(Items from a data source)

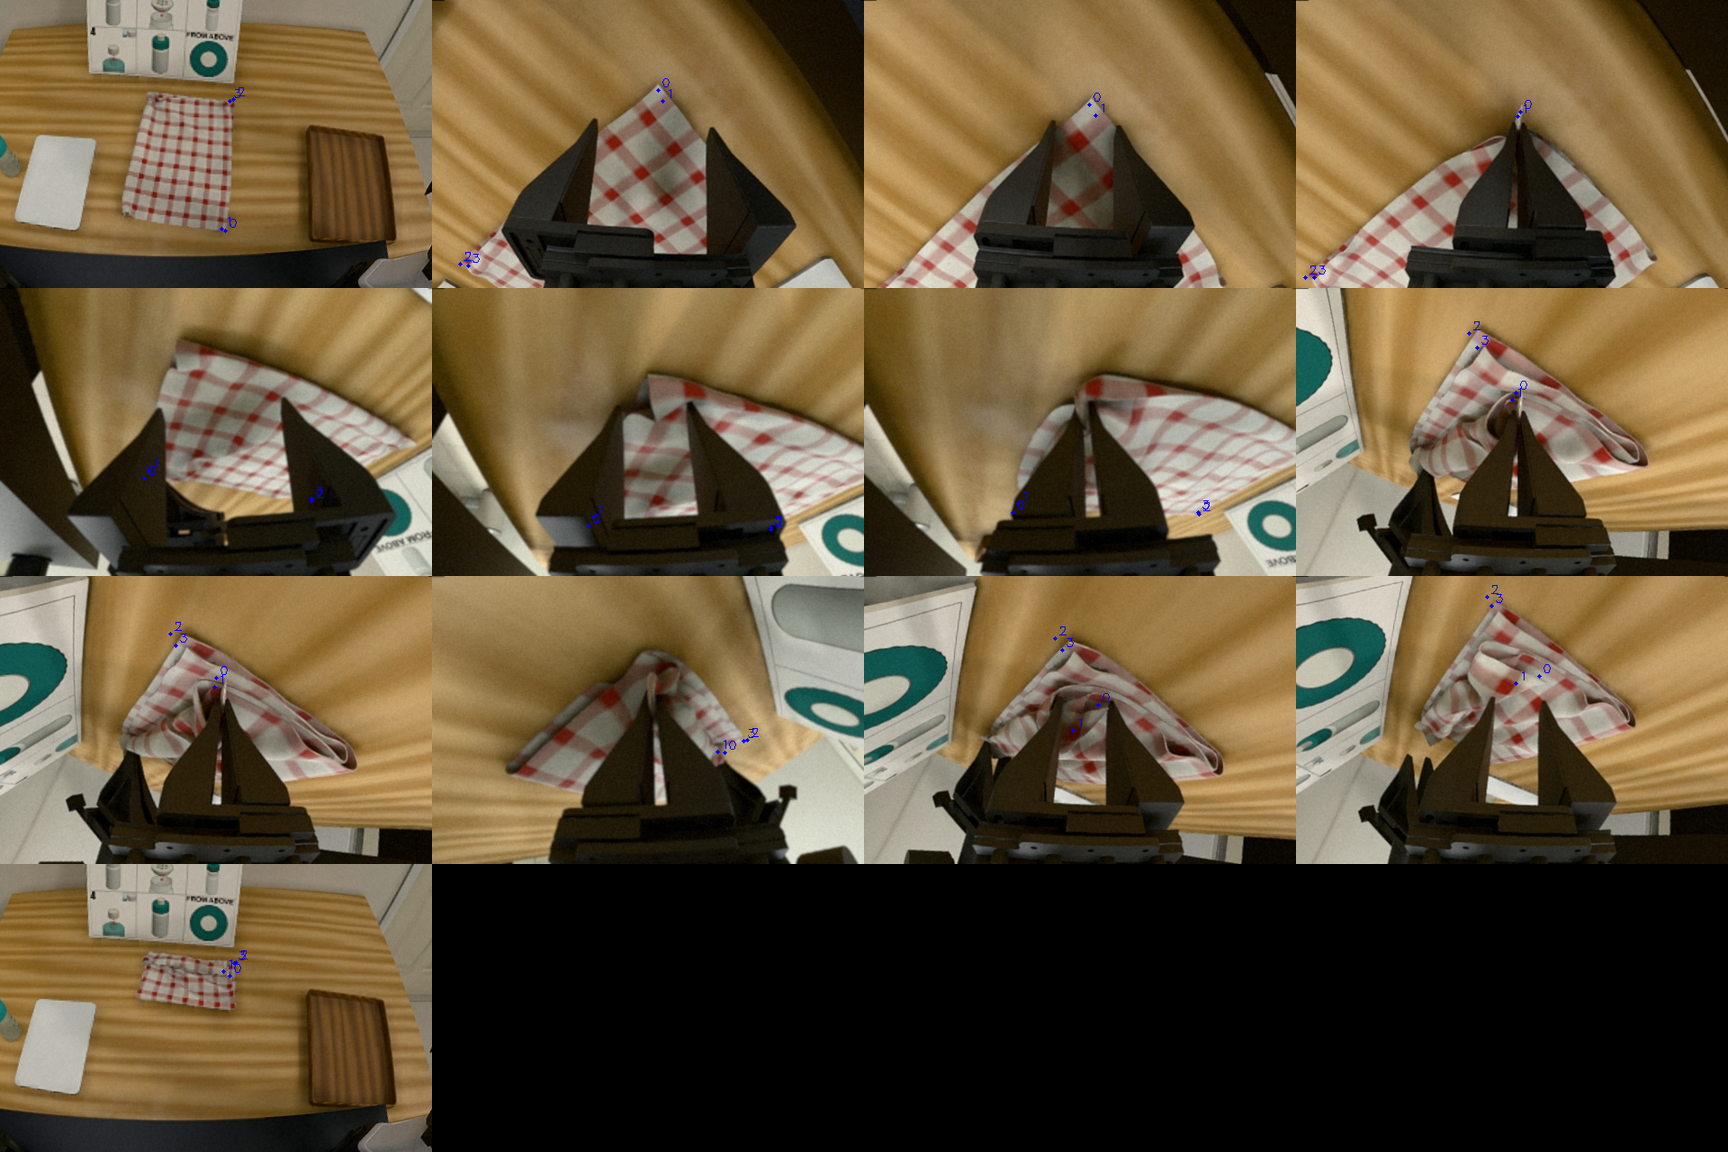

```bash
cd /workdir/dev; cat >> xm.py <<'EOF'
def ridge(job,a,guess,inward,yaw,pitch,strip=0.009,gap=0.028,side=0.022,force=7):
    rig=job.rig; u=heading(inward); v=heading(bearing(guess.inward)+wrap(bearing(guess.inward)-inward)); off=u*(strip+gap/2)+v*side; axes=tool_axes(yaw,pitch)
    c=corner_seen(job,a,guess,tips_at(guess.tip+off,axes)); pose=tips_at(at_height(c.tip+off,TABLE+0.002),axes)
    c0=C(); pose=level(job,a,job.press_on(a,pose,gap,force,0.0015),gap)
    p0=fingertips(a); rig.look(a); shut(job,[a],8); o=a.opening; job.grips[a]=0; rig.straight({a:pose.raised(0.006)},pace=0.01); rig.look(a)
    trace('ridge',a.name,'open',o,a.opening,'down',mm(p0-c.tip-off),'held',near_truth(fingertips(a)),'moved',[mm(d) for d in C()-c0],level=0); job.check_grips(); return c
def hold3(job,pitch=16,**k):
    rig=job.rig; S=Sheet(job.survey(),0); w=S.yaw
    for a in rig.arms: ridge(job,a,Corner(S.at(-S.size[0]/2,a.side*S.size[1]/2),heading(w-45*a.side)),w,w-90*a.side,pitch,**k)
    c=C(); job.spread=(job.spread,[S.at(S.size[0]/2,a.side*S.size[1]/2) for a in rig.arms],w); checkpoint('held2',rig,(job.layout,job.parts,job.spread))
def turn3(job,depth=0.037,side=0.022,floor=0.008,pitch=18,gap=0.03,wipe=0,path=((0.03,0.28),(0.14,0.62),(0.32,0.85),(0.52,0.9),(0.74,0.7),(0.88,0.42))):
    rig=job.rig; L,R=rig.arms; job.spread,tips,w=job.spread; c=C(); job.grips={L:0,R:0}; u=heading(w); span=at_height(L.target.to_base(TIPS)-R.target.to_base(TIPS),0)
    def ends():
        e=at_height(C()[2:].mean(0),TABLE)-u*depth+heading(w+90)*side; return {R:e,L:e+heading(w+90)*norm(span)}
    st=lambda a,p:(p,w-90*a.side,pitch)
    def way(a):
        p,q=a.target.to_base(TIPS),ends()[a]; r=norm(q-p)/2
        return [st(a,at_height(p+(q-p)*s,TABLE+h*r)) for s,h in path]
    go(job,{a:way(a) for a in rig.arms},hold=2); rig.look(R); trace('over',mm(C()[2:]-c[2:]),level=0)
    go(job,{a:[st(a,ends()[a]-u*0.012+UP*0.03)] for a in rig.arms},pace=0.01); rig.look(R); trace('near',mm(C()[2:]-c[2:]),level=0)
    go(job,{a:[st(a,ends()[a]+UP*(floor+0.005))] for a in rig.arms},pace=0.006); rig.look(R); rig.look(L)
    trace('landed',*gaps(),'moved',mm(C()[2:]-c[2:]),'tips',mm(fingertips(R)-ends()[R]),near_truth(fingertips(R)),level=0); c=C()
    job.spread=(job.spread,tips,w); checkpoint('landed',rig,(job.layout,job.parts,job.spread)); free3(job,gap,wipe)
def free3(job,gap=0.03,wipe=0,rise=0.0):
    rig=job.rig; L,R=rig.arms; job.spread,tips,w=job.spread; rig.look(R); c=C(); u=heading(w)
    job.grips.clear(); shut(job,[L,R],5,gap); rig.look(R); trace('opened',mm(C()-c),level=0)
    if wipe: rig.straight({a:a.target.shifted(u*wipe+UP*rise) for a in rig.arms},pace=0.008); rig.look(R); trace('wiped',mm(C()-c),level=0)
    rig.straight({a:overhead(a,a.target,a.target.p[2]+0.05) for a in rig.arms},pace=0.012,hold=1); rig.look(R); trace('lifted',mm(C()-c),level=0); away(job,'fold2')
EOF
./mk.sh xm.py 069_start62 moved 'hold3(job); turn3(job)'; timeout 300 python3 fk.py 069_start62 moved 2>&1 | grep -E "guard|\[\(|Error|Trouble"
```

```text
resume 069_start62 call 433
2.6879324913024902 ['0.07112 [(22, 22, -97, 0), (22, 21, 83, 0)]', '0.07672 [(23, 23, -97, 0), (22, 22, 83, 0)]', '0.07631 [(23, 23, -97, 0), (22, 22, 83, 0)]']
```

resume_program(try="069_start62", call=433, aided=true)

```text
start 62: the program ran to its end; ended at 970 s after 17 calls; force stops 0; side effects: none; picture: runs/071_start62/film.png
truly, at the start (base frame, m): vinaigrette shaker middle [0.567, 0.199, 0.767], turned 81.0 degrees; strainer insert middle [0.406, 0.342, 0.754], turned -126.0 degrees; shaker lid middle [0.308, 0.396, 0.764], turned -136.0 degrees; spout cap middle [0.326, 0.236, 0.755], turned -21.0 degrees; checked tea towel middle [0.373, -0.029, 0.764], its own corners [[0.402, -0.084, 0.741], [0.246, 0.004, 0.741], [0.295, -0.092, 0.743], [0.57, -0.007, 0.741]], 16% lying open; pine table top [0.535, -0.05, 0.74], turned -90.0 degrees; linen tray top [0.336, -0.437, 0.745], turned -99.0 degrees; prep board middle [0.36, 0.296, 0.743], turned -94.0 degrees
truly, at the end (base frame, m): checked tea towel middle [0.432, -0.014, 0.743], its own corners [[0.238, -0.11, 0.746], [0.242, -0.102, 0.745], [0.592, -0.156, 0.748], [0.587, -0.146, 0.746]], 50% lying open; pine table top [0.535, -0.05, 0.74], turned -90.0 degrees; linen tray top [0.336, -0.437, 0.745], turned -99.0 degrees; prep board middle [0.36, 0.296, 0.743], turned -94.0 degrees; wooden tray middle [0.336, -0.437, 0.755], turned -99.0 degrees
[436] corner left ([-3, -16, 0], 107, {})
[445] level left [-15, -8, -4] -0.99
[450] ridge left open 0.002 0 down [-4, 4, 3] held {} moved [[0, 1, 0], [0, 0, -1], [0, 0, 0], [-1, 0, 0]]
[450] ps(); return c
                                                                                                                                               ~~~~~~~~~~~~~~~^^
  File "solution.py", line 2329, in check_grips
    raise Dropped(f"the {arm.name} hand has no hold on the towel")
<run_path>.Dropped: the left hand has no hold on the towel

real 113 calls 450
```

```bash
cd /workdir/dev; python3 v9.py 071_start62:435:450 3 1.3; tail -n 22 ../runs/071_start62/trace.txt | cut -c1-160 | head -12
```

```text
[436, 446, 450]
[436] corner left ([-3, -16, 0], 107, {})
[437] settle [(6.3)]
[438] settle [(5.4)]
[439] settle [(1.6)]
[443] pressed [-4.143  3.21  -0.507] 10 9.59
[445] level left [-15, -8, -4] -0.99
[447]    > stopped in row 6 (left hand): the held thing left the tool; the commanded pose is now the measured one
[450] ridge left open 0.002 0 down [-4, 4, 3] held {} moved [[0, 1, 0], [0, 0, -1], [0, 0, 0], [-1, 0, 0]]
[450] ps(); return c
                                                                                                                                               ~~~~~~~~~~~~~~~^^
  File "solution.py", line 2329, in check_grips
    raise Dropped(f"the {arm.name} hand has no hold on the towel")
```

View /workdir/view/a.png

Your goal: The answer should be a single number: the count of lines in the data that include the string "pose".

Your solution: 4